The remaining issues raised by reviewer 1 are hard to comprehend.

Specifically, (i) the issue with Rsc3 and Rsc30 being sub-stoichiometric has been well documented and the corresponding literature has been cited in our paper; (ii) we do not think that measuring complex stoichiometry based on the gel or running a glycerol gradient to ascertain that we indeed purified an assembled complex is worthwhile, given that we have a 3-Å resolution structure of the core of complex; (iii) we cite 2 of the 3 key papers the reviewer mentions we “missed” (which includes one authored by some of the co-authors of our study), while the third is only tangentially relevant.

It is our assessment that the paper can be revised to clarify some of the issues raised by the reviewers. However, several of the issues raised are not applicable, as detailed above.

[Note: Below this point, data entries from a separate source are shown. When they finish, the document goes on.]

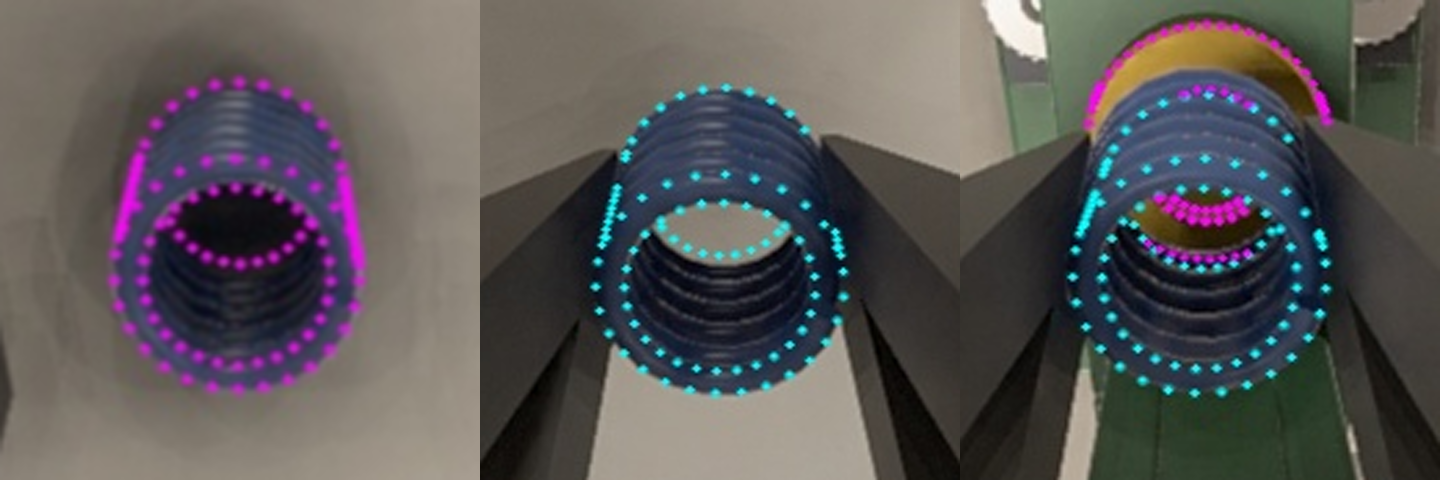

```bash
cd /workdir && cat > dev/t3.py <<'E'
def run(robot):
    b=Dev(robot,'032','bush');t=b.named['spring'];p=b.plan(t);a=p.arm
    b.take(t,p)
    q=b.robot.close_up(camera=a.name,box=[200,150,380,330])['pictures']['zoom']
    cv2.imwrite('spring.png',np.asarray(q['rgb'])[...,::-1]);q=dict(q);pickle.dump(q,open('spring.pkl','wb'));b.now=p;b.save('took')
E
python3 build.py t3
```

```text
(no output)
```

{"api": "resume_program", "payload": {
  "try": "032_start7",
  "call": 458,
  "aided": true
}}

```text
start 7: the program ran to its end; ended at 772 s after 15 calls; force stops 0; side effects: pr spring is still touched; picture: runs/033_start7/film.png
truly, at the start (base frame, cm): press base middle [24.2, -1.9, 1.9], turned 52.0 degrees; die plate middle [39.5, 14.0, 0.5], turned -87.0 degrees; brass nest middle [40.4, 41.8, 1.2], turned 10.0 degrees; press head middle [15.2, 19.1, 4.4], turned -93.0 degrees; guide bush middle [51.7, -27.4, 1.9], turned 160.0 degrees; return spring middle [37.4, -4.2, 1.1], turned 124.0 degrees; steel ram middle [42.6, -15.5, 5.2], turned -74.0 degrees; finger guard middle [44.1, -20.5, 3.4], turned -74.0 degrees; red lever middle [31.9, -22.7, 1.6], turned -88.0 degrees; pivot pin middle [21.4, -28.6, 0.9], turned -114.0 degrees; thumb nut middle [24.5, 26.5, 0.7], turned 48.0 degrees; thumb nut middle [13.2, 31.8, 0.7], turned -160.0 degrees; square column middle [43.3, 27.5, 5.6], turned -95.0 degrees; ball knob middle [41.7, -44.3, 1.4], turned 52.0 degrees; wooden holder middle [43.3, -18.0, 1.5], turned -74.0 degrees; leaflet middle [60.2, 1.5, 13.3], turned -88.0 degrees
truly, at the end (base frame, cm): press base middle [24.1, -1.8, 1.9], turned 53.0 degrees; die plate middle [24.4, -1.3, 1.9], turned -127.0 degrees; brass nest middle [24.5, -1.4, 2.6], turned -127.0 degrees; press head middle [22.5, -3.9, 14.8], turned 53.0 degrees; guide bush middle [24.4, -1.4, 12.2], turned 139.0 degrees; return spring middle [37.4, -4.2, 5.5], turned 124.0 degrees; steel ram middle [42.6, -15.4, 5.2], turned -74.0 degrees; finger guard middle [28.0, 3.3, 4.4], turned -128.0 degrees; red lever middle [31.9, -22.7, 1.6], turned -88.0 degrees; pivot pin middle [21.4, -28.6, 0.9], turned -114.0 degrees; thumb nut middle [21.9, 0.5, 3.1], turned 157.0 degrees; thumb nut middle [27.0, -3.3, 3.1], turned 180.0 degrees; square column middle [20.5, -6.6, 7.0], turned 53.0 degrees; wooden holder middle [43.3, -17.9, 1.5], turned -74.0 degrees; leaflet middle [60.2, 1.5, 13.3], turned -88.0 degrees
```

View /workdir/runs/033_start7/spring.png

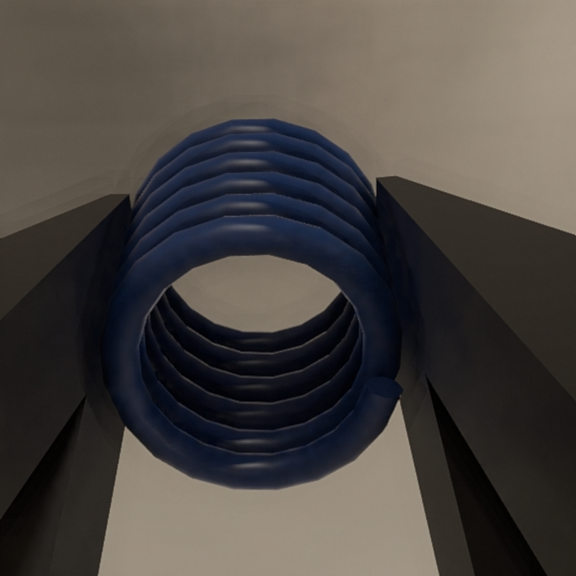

In addition to these general considerations, we provide point-by-point answers to the reviewers’ comments below.

Reviewer #1:

In the first part of this paper, the authors use cryo-EM to determine the structure of free RSC, one of two SWI/SNF complexes present in yeast, and were able to resolve the core of this complex to 3.1 angstroms. The core has a more rigid region consisting of a head, body, and arm regions plus a more flexible leg region. The structure they observe is at a higher resolution than any previously reported structure for a SWI/SNF complex and provides detailed information about the subunit-subunit interactions within this complex. They complement their cryo-EM structure by also probing the structure using chemical crosslinking and mass spectrometry (CL^-MS) in collaboration with the Ranish lab.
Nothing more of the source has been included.